Advocates say the runoff process forces candidates to appeal to a broader cross-section of voters, not just party activists who dominate primary elections.
Many supporters, including retired doctor Bob Wahman, who's chair of the Duluth Better Ballot Campaign, say it encourages civility and more issue-based campaigning, since candidates need to also attract second and third choice votes.
"If you've been out discrediting and doing negative campaigning, you're going to have a hard time getting those second choices," Wahman said.
As of the end of August, FairVote Minnesota had spent more than $70,000 on the Duluth campaign. That doesn't include two TV commercials the group is running.
In response to the efforts of FairVote Minnesota, a group of citizens and politicians in Duluth have launched a counter campaign called Keep Voting Simple.
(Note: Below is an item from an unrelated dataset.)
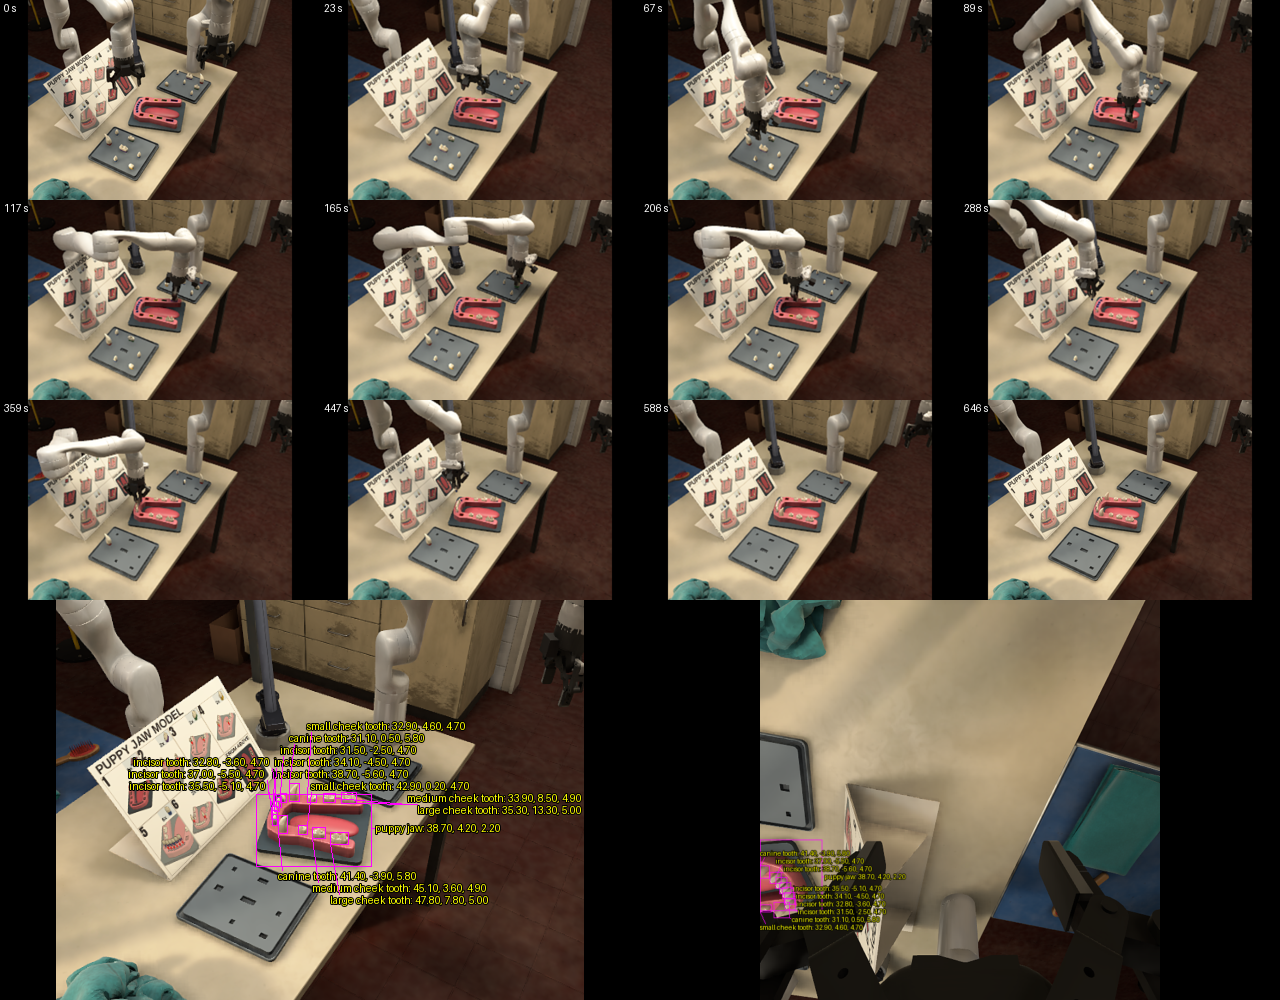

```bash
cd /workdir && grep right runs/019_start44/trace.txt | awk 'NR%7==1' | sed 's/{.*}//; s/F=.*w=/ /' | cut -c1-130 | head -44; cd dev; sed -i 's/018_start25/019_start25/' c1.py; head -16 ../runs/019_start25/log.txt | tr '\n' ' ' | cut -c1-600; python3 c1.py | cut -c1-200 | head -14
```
"We have a history of transparent and trusted elections here in Duluth with consistently high voter turnout," said Cathy Schuyler, who introduced the effort at a recent press conference. "We don't need to experiment with our voting system. Keep voting simple. Vote no on RCV."
Outgoing Duluth Mayor Don Ness and several council members also oppose ranked-choice voting, arguing that it's confusing.
They also point out that in the 2013 Minneapolis mayoral election, the top three choices on nearly 20 percent of ballots were eliminated before the final count.
Ranked-choice voting hasn't delivered on its biggest promise to boost voter participation, said Duluth City Council member Joel Sipress.
"The 2003 and 2007 (Duluth) mayoral primaries, which were our last two hotly contested primaries, those primaries had higher voter turnout than the general election in Minneapolis in 2013, that ranked-choice voting advocates like to crow about," Sipress said. "We already have higher turnout in our mayoral primaries than Minneapolis does in their ranked-choice voting general elections."
While it's hard to draw many conclusions from two ranked-choice vote elections in Minneapolis, it's tough at this point to argue the process delivered on its main promises, said Hamline University political science professor David Schultz.
"It's hard to say that it has produced tremendously new choices, hard to say it really has dramatically increased voter turnout," he said.
On the flip side, the Minneapolis experience also doesn't necessarily support arguments against ranked-choice voting, he added. "For the critics who say it's been horrible, we can also say that it really hasn't led to voter confusion."
Confusion in the first Minneapolis election in 2009 largely disappeared once the city put more emphasis on educating voters four years later, he noted, adding, "Polls suggested high satisfaction with voters. And so it really is a mixed picture."
Schultz believes the strongest argument in favor of ranked-choice voting may be simply that sometimes it's worth experimenting. To see if there are different electoral methods that lead to greater voter satisfaction.
Election observers outside of Minnesota are watching to see how cities here tinker with their elections, said Doug Chapin, an elections expert at the University of Minnesota's Humphrey Institute.
"It does become a real world test case for the kind of election laws that ranked-choice supporters are promoting," he said. "It provides us an opportunity to sort of get beyond theory."